I have a soft spot for
St Robert Bellarmine, in part because of his consideration of the relationship between science and Christian faith outlined below, and in part because of the affinity of his stature in the Catholic Church of his time to that of Cardinal Joseph Ratzinger when he was Prefect of the Congregation for the Doctrine of the Faith. The account below dates from some work I did in 1997. The principle source for the thinking of Robert Bellarmine is a two volume biography by written by William Brodrick and published in 1928.
In April 1615, St. Robert
Bellarmine wrote a letter to the author of a book which had defended the
Copernican view of the universe, clearly addressing the letter to Galileo as
well.
St. Robert Bellarmine fulfilled a
role in the Church of his time similar to that of Cardinal Ratzinger in our own
time (ie in 1997).
He was a man of great intellect
and profound devotion.
He was well
informed about the state of contemporary scientific endeavour and seems to have
had quite cordial communications with Galileo.

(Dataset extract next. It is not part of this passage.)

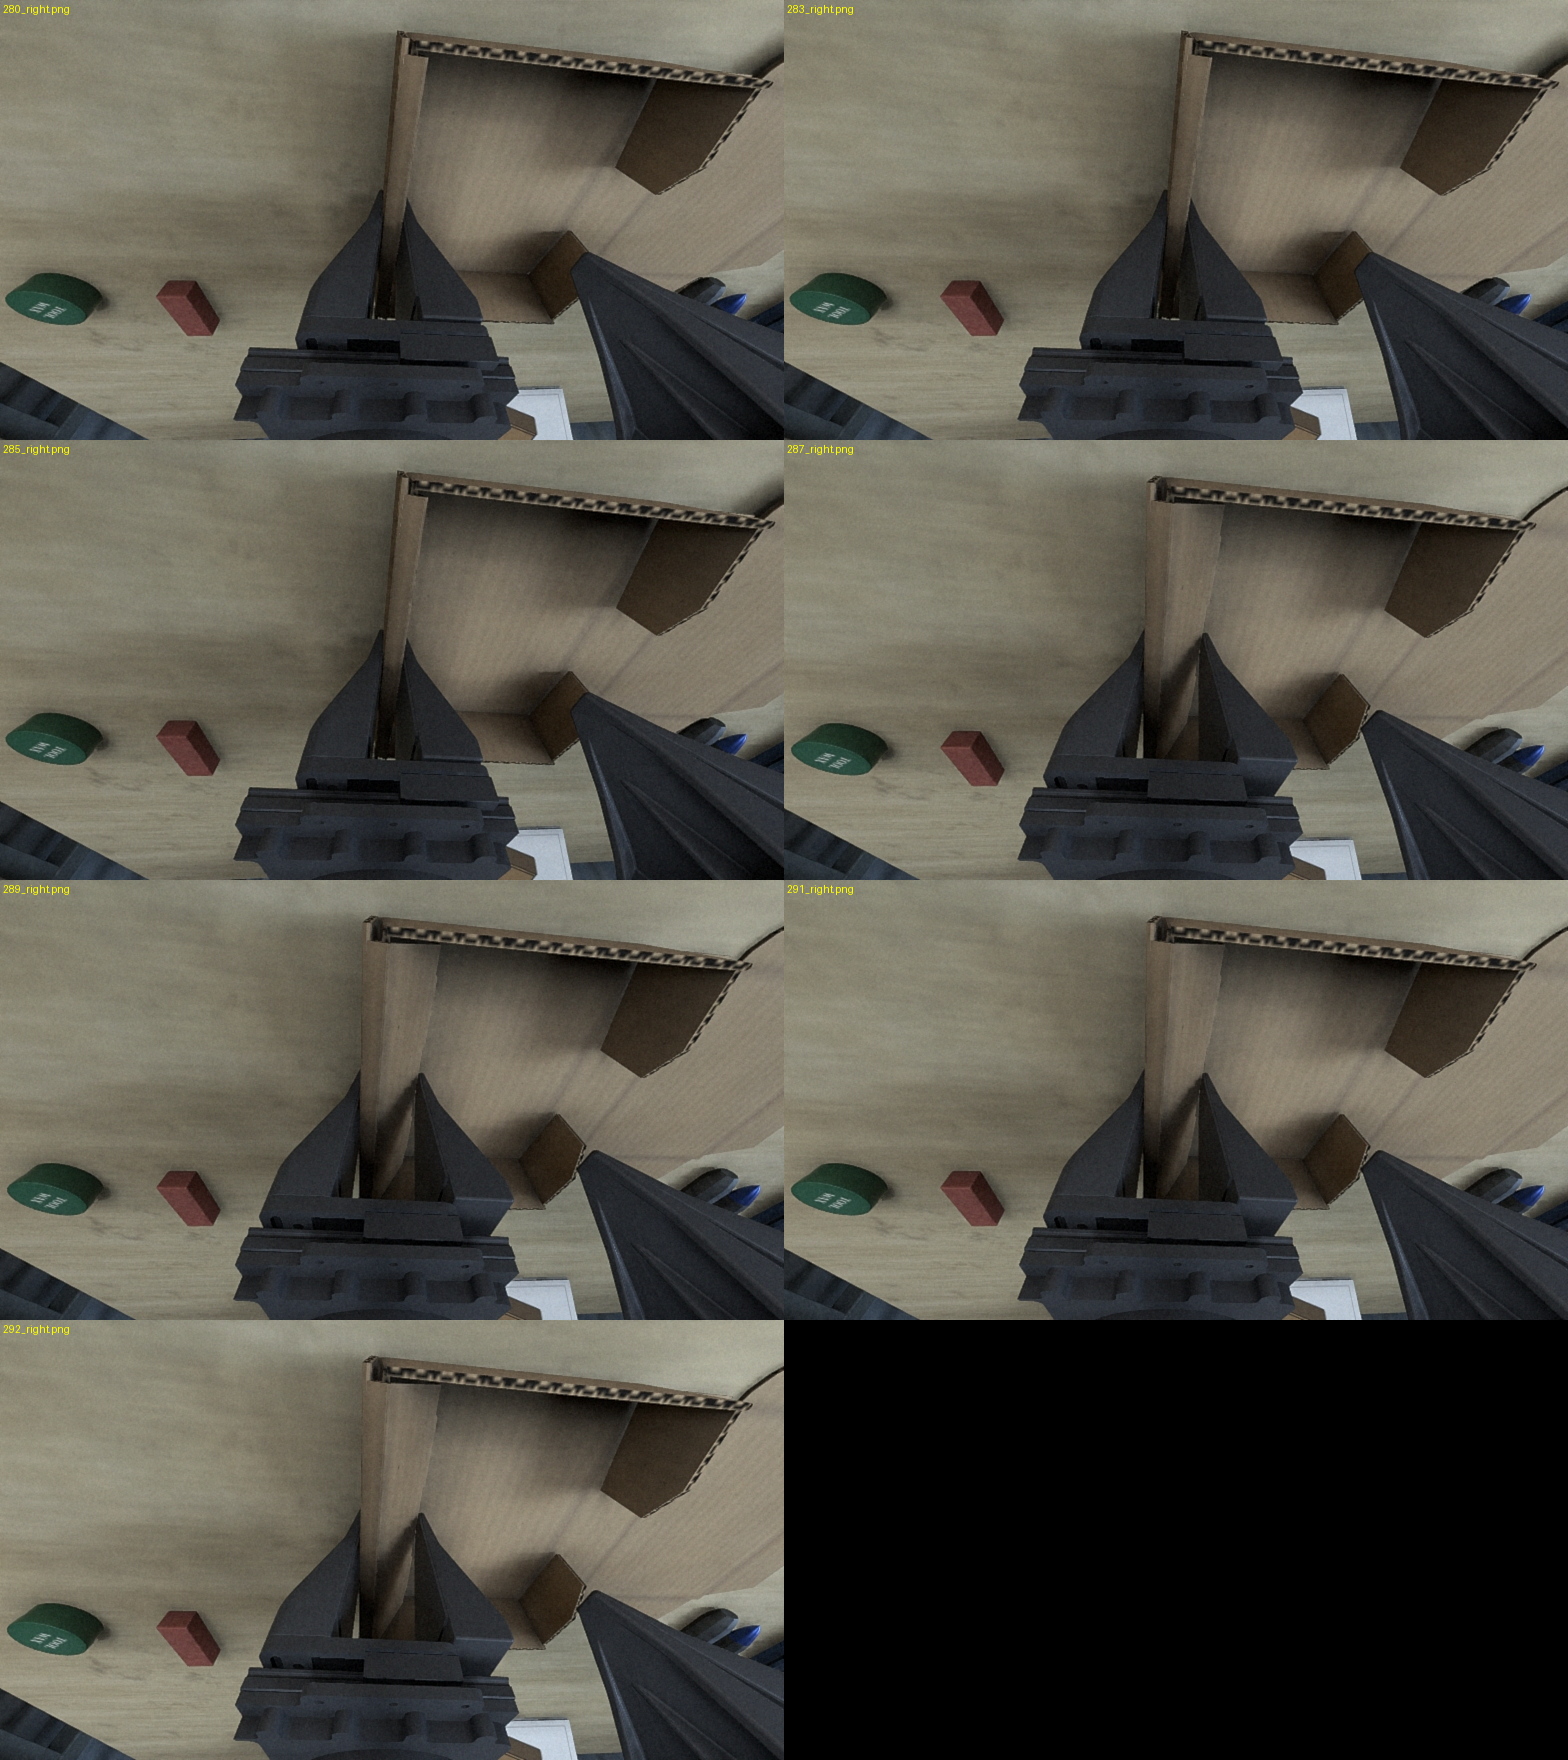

His letter is strikingly modern, and very concisely presents an answer
to the debate as it had come to be presented.
“..It seems to
me that your Reverence and Signor Galileo act prudently when you content
yourselves with speaking hypothetically and not absolutely, as I have always
understood Copernicus spoke..”
This is a reference to the fact
that the Copernican view was an interpretation of astronomical
observations.
At least one other
successful interpretation was possible at the time, and it is in this sense that the
Copernican view represented a “hypothetical” rather than an “absolute”
claim.
To accept it as a “hypothesis” in
this sense was quite a different thing than accepting it as being the way
things really were.
“..If there
were a real proof that the Sun is in the centre of the universe ... and that
the Sun does not go round the Earth but the Earth round the Sun, then we should
have to proceed with great circumspection in explaining the passages of
Scripture which appear to teach the contrary, and we should rather have to say
that we did not understand them than declare an opinion to be false which is
proved to be true..”
This is the critical passage in
the letter.
Underlying it is the
conviction that the results of scientific study and the content of Christian
faith are in harmony with each other.
When science can offer convincing proof, then it is necessary to look
again at the way in which Scripture is understood.
“But I do not
think there is any such proof since none has been shown to me..I believe that
the first demonstration (i.e. that the
Copernican view is a workable hypothesis) may exist, but I have grave
doubts about the second (i.e. the
existence of proof that the Copernican view is the way things really are);
and in the case of doubt one may not abandon the Holy Scriptures as expounded
by the holy Fathers..”
This is an important balancing of
the previously expressed willingness to look again at the way in which
Scripture is understood.
In the
seventeenth century there really was not any absolute evidence of the earth’s movement
through space.
In the twentieth century
there is, and, if he were alive today, St. Robert Bellarmine would accept that
proof and be willing to understand Scripture differently as a consequence.
The decree of 1616, in St. Robert
Bellarmine’s account of how it was notified by him to Galileo, was that the
Copernican view “is contrary to Holy Scriptures and therefore cannot be
defended or held”.
In the sense of St.
Robert Bellarmine’s letter, this decree still allowed discussion of Copernicus
view as a working hypothesis, and this seems to have been the way in which both
Bellarmine and Galileo understood it.
Seen in this context, the decree
of 1616 is not unreasonable. However,
history has come to see it as a defining moment in the development of a gulf
between science and Christian faith, with particular ill-feeling being directed
at the Catholic Church. This might be
accounted for by the stricter interpretation given to the decree by some
churchmen and by the controversialist stance taken by Galileo, both of which
combined to lead to Galileo’s trial in 1633. But the inappropriate opposition of science and
Scripture around which the whole affair developed did not find support amongst
the best Catholic thinkers of the time.